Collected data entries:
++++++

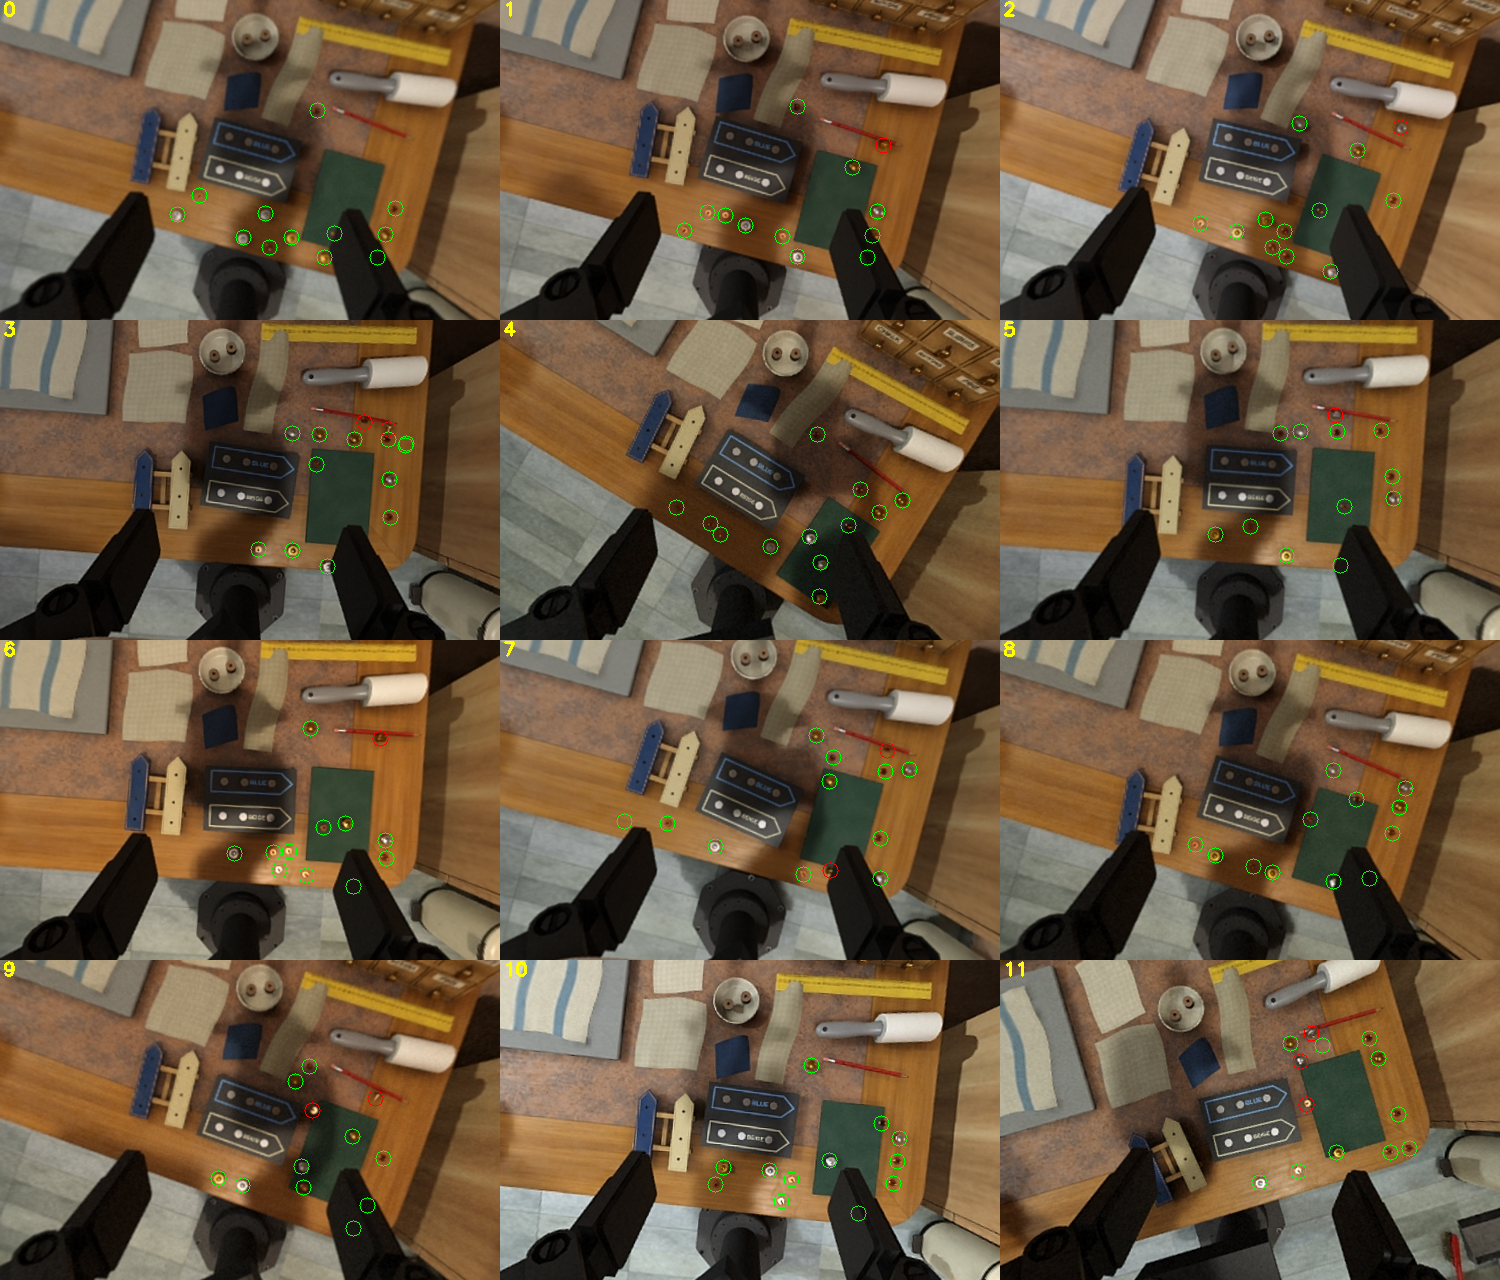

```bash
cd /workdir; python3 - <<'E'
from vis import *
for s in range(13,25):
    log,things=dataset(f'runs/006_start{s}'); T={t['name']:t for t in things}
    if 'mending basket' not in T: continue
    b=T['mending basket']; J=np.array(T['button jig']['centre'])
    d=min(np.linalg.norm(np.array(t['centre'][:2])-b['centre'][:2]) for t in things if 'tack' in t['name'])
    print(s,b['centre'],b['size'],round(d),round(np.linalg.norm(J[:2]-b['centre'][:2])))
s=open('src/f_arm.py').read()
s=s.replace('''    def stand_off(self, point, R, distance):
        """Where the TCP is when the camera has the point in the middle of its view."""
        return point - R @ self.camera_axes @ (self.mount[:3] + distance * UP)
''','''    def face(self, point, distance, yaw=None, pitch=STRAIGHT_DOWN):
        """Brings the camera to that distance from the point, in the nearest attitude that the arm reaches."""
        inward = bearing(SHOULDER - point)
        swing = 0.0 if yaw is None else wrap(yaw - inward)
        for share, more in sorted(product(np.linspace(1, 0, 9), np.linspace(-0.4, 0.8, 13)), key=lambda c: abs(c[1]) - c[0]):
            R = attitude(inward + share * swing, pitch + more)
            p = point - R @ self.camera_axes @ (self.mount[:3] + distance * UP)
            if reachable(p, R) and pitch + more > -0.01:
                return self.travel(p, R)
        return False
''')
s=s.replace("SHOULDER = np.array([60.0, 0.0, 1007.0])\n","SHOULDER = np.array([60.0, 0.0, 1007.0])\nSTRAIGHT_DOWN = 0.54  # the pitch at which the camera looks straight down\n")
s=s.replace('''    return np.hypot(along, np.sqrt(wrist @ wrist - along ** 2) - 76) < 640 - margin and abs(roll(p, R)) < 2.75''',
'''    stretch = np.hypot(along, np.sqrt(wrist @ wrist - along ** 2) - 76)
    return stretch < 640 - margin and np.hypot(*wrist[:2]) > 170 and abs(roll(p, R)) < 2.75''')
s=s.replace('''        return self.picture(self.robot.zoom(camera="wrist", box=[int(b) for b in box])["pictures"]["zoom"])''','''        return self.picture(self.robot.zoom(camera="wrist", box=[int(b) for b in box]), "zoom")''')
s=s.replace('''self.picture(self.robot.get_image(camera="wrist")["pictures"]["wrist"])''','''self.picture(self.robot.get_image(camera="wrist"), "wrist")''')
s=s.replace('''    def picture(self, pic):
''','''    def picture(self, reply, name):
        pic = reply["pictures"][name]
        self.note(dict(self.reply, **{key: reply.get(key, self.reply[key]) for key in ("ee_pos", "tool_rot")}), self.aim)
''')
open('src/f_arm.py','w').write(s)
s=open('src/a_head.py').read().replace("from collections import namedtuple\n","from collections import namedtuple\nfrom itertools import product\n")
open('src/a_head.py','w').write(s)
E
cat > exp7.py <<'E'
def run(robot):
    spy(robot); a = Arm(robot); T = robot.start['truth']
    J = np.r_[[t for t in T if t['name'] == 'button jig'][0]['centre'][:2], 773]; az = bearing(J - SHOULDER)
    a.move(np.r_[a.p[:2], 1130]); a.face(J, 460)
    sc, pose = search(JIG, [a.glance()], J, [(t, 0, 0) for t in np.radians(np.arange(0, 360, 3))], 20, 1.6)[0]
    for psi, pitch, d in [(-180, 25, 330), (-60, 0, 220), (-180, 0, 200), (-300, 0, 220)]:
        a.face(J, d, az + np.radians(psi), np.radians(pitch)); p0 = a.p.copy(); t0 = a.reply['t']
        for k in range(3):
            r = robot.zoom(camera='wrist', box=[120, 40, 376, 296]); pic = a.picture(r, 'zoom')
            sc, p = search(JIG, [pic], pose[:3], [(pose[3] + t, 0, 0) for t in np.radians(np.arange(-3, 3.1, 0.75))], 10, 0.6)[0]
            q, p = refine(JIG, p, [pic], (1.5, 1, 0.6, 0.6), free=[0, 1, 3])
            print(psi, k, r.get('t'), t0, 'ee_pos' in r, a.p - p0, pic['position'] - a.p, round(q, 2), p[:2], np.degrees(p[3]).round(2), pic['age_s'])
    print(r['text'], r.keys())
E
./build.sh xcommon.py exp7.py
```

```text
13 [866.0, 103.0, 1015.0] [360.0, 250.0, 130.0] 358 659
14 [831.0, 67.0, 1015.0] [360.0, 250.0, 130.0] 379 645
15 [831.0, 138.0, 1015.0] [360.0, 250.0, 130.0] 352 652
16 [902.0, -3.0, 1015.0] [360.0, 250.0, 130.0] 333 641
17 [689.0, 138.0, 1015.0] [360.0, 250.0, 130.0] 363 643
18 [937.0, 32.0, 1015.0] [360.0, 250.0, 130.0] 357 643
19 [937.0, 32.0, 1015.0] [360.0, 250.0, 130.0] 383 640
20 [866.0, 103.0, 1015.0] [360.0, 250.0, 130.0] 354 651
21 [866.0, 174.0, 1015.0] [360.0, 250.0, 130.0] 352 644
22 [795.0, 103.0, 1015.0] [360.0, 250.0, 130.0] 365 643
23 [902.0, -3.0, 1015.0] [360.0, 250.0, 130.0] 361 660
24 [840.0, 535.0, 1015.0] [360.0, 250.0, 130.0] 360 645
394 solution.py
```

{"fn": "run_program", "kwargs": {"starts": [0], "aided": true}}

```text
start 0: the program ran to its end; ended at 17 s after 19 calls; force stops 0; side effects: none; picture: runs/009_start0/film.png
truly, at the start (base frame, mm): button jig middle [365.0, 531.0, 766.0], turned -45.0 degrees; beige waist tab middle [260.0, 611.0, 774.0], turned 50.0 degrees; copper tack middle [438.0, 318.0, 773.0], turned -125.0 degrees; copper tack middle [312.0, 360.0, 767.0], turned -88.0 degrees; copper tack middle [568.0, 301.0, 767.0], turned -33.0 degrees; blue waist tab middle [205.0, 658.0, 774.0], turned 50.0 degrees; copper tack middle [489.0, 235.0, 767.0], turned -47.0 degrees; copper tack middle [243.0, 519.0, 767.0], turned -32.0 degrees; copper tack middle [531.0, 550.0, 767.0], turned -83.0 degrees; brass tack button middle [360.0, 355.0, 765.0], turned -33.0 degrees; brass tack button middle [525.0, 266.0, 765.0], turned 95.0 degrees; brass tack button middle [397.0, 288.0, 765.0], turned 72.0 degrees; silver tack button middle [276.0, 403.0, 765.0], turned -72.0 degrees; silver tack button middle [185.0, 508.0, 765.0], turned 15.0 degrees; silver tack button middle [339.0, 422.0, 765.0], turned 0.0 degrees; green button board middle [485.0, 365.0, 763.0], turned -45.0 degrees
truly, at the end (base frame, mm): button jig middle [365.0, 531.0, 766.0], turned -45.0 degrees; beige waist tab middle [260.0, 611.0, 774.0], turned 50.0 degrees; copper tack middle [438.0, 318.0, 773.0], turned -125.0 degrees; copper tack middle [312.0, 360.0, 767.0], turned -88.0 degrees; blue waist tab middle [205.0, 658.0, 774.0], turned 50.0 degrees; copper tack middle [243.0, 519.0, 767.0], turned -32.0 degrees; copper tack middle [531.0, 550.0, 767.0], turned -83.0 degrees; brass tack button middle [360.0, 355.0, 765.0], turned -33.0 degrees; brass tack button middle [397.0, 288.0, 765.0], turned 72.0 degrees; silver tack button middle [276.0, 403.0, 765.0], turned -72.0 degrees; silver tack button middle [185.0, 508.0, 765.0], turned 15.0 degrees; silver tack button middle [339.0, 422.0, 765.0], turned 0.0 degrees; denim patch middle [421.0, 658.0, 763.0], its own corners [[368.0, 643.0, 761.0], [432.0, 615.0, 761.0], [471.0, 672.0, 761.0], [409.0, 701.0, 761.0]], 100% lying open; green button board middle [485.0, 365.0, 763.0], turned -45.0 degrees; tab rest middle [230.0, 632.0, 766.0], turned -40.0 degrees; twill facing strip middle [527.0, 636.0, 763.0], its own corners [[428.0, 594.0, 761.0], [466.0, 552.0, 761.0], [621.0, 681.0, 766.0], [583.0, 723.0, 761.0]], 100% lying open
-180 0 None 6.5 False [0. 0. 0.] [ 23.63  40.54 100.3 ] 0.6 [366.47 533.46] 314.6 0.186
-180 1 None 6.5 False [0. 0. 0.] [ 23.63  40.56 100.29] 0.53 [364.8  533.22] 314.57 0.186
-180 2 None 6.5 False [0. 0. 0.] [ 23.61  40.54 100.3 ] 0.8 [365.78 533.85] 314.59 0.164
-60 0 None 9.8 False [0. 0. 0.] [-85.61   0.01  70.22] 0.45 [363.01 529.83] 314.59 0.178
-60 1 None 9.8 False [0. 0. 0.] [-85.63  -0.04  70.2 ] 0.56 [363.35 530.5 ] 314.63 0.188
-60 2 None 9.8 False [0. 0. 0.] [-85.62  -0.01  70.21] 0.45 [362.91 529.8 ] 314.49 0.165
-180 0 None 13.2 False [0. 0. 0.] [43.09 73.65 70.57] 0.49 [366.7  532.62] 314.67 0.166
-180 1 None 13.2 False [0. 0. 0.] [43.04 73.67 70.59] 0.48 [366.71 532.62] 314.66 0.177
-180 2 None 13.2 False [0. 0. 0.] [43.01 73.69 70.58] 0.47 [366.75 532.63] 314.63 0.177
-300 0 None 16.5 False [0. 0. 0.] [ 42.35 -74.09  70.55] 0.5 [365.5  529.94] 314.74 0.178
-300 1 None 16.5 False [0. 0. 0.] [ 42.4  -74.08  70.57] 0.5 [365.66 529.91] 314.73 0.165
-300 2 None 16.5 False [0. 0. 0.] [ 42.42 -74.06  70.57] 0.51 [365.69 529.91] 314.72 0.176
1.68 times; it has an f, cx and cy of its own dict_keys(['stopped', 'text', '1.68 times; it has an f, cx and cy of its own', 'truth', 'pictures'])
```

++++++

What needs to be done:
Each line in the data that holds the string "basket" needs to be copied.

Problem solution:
    if 'mending basket' not in T: continue
    b=T['mending basket']; J=np.array(T['button jig']['centre'])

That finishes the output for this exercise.